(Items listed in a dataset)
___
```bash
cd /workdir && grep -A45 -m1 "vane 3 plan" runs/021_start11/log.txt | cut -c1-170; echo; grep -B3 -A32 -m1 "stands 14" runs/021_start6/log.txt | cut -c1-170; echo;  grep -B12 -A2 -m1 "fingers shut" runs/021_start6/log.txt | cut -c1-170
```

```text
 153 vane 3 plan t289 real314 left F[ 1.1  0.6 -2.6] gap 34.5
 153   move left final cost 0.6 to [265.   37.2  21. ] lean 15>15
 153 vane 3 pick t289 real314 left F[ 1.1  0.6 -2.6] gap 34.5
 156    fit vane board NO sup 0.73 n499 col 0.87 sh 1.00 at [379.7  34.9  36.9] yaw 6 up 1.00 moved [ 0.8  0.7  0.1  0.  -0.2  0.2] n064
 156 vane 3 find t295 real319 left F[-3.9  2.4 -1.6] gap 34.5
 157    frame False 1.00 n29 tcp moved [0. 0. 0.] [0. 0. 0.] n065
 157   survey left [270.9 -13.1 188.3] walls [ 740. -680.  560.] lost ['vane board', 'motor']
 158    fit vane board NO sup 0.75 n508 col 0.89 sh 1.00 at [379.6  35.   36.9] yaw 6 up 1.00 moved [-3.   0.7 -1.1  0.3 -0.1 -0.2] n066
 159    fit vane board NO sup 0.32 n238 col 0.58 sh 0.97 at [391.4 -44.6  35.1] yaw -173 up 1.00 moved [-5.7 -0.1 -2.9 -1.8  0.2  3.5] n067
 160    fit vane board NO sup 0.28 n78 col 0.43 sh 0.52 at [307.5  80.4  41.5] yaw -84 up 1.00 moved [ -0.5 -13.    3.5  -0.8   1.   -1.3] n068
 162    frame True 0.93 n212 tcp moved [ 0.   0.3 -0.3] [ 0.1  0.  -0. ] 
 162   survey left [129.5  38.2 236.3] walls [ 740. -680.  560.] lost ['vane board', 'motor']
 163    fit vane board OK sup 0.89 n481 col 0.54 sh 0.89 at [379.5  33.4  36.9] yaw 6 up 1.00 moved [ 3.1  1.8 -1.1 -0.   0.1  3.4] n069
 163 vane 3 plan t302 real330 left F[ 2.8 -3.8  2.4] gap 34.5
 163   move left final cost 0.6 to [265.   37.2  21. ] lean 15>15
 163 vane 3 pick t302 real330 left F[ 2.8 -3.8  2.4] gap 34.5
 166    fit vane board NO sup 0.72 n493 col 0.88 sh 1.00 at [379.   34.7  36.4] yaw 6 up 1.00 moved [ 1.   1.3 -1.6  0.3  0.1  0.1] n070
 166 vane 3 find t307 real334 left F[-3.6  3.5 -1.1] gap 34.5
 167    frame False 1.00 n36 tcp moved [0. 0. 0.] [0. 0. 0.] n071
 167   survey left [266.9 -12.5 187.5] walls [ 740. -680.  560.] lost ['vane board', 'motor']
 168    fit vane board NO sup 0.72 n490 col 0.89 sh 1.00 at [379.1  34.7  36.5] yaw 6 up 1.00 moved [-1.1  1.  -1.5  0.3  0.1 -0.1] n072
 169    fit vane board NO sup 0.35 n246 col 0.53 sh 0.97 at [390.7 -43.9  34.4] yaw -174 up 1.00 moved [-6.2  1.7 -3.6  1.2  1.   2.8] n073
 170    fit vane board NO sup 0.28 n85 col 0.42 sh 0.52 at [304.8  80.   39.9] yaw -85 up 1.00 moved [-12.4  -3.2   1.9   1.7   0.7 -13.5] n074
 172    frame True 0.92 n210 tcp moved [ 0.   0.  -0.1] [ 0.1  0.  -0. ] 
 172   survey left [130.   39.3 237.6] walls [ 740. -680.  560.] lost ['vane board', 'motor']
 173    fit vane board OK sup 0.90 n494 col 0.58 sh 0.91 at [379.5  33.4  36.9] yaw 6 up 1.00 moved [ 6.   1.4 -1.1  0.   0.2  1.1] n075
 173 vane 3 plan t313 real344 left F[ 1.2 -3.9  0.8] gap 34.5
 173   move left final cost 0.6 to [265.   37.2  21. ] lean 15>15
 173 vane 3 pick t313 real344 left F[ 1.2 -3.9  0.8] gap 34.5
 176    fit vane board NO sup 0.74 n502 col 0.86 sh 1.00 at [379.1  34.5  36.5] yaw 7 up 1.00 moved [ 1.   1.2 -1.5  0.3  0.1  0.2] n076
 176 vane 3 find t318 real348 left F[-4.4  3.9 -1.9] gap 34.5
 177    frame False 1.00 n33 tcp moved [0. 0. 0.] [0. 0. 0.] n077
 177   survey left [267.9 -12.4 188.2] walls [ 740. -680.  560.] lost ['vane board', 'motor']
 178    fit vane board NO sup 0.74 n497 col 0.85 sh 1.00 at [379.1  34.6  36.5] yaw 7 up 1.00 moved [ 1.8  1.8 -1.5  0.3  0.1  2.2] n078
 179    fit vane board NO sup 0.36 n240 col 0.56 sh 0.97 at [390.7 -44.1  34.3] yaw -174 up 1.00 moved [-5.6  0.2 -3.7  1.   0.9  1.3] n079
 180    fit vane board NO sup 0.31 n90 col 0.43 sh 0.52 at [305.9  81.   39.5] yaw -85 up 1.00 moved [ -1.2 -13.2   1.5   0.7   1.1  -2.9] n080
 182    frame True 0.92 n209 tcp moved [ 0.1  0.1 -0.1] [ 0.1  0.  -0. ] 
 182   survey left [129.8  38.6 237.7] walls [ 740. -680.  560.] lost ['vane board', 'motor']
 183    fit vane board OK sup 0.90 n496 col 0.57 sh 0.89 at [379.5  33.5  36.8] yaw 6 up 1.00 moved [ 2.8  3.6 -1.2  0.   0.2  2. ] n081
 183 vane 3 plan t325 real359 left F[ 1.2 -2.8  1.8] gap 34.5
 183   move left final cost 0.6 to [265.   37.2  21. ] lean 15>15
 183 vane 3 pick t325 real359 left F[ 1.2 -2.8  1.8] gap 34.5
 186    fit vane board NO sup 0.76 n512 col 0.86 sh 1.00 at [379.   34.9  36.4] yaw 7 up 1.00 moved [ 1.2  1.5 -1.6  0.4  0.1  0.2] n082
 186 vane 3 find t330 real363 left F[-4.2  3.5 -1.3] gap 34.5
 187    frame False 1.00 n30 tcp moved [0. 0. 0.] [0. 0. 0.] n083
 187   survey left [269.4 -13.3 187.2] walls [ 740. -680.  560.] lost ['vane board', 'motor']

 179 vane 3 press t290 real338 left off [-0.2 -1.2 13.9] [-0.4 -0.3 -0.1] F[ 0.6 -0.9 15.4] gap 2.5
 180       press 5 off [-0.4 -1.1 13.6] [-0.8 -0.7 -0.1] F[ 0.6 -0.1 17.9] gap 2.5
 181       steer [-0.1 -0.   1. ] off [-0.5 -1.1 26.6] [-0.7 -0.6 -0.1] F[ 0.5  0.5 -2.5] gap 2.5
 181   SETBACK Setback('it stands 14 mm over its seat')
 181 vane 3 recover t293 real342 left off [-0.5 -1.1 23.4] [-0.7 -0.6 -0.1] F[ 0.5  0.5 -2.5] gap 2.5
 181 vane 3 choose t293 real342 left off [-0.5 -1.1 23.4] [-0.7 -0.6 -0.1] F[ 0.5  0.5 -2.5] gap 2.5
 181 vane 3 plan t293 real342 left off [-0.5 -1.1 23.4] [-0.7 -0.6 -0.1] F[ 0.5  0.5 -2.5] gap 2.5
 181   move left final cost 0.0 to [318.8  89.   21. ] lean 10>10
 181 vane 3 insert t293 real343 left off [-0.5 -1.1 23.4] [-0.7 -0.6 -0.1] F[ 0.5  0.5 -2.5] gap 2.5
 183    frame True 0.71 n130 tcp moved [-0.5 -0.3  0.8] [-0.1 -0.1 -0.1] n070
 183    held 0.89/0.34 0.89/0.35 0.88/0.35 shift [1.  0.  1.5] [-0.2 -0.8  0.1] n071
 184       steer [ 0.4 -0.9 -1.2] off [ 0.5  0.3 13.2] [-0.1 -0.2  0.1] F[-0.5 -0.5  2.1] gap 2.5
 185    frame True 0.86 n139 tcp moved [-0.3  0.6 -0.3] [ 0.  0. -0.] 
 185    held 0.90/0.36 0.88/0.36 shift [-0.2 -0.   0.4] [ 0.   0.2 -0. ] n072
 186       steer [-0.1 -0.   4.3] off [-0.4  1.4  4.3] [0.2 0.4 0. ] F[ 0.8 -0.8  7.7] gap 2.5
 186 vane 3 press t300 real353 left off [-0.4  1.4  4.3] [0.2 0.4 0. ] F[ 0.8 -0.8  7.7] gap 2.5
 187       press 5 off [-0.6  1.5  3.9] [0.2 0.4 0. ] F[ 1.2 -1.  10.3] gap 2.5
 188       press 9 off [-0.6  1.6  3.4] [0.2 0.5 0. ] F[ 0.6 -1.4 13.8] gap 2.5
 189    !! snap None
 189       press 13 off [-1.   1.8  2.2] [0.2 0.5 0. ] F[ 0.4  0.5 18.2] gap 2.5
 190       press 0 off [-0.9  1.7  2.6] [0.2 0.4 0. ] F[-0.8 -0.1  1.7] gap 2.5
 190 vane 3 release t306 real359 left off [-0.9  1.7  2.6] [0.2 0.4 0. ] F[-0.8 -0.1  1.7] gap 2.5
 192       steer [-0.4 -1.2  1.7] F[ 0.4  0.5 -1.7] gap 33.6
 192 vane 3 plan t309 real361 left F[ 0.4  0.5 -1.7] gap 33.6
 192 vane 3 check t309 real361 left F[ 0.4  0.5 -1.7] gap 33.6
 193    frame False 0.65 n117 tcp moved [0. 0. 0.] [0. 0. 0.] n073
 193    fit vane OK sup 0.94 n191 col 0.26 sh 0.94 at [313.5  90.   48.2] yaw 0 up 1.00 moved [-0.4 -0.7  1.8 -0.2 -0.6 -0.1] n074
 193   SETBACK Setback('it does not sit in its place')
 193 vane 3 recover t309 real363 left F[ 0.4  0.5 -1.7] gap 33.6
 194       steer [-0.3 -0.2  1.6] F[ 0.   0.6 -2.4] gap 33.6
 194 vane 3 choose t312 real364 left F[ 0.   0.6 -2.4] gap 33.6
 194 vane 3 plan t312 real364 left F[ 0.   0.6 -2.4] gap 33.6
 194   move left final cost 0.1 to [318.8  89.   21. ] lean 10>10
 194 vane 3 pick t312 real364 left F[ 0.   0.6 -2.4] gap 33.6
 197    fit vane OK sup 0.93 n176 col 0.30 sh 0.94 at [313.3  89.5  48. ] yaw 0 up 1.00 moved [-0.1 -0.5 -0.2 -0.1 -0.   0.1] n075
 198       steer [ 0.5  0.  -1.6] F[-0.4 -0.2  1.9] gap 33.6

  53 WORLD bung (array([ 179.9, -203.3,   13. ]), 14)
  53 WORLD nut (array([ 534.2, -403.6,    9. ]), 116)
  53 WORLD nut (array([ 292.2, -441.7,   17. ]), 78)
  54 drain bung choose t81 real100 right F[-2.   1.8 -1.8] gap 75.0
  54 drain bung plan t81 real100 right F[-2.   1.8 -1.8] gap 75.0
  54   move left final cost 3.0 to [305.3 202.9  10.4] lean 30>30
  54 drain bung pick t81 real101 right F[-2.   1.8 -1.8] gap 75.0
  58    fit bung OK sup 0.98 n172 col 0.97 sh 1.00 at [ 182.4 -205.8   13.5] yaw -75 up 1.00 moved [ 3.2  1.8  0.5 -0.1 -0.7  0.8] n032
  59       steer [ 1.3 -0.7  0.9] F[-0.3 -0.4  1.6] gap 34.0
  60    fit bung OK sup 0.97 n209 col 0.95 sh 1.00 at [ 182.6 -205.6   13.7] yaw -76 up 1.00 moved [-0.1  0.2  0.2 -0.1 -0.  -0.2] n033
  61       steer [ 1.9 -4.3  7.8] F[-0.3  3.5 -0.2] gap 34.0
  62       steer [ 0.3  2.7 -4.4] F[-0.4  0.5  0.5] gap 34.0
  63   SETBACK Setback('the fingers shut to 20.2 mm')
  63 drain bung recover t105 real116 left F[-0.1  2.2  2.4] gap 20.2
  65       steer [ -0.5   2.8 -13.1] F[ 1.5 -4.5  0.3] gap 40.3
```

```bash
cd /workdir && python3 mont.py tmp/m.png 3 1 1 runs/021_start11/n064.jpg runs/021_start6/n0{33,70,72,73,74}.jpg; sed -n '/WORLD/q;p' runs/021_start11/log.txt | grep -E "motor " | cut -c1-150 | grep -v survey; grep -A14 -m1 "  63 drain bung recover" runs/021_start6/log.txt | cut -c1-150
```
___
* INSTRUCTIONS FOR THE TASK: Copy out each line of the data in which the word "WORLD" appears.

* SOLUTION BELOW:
  53 WORLD bung (array([ 179.9, -203.3,   13. ]), 14)
  53 WORLD nut (array([ 534.2, -403.6,    9. ]), 116)
  53 WORLD nut (array([ 292.2, -441.7,   17. ]), 78)
cd /workdir && python3 mont.py tmp/m.png 3 1 1 runs/021_start11/n064.jpg runs/021_start6/n0{33,70,72,73,74}.jpg; sed -n '/WORLD/q;p' runs/021_start11/log.txt | grep -E "motor " | cut -c1-150 | grep -v survey; grep -A14 -m1 "  63 drain bung recover" runs/021_start6/log.txt | cut -c1-150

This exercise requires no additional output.